Screenshot „lungenaerzte-im-netz“: Hier sind die vier Autoren benannt, auf der dort verlinkten Stellungnahme fehlt der Hinweis. von Screenshot www.lungenaerzte-im-netz.de

Aufrufe von Wissenschaftlern: Ein beliebtes Lobbyinstrument

Aufrufe von Wissenschaftlern sind uns aus anderen Zusammenhängen bekannt. Ähnlich wie um den Diesel gab es um das Rauchen jahrelang hitzige Debatten, beim Klimawandel hält die Diskussion noch immer an. Immer wieder tauchen einzelne Experten auf, die Gefahren leugnen oder verharmlosen. Mittlerweile wissen wir: Tabak- und Erdöl-Konzerne finanzierten „Kronzeugen“ aus der Wissenschaft, um wissenschaftliche Fakten gezielt anzuzweifeln und so Gesetze und Regeln zu erschweren. Auch die deutsche Autoindustrie finanzierte über Jahre ein eigenes Forschungsinstitut, um die Schädlichkeit des Diesels in Frage zu stellen – bis es 2018 durch die Affäre um Affenexperimente mit Diesel-Abgasen zu Fall kam.

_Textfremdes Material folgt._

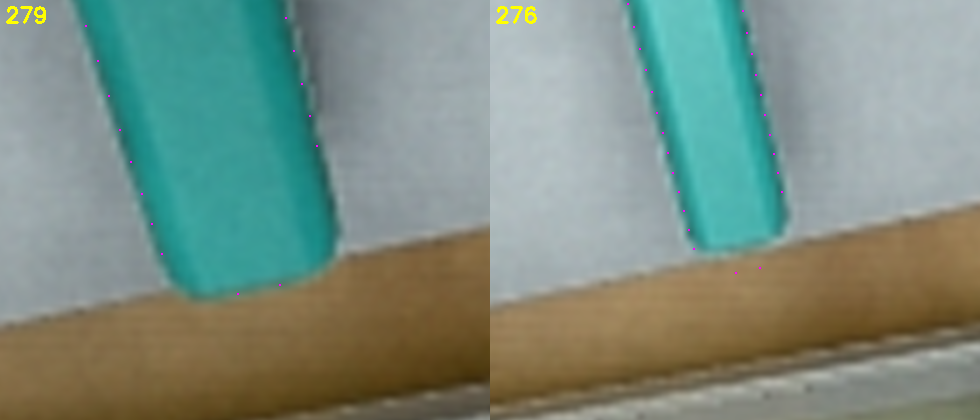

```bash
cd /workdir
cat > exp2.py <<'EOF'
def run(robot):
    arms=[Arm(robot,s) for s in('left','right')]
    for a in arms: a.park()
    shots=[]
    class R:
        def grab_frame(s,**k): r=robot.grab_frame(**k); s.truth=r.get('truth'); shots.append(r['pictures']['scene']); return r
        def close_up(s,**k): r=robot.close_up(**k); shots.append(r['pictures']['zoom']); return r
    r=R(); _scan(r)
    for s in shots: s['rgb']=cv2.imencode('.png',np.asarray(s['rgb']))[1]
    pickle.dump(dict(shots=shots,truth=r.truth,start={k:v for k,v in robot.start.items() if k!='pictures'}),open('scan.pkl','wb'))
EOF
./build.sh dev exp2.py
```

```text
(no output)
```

Gerade deshalb lohnt es sich auch hier genau hinzuschauen: Verbindungen klar zu benennen, Kompetenzen und wissenschaftliche Mindeststandards kritisch zu überprüfen. Das blieb in der ersten Reaktionen aus, sowohl in der Berichterstattung als auch in manch schnellen politischen Reaktionen. Damit ist der Schaden nun angerichtet. Die großen Schlagzeilen werden im Gedächtnis bleiben, der Zweifel ist gesät. Und Verkehrsminister Scheuer scheut sich nicht, die Sache für ein Ablenkungsmanöver in der Diesel-Debatte zu nutzen. Er ignoriert die Hintergründe, bezieht sich weiter auf die Lungenärzte und erwägt nun eine Aufweichung der Abgas-Grenzwerte statt Hardware-Nachrüstungen einzufordern. Das ist ein gefährlicher politischer Umgang mit wissenschaftlichen Diskussionen.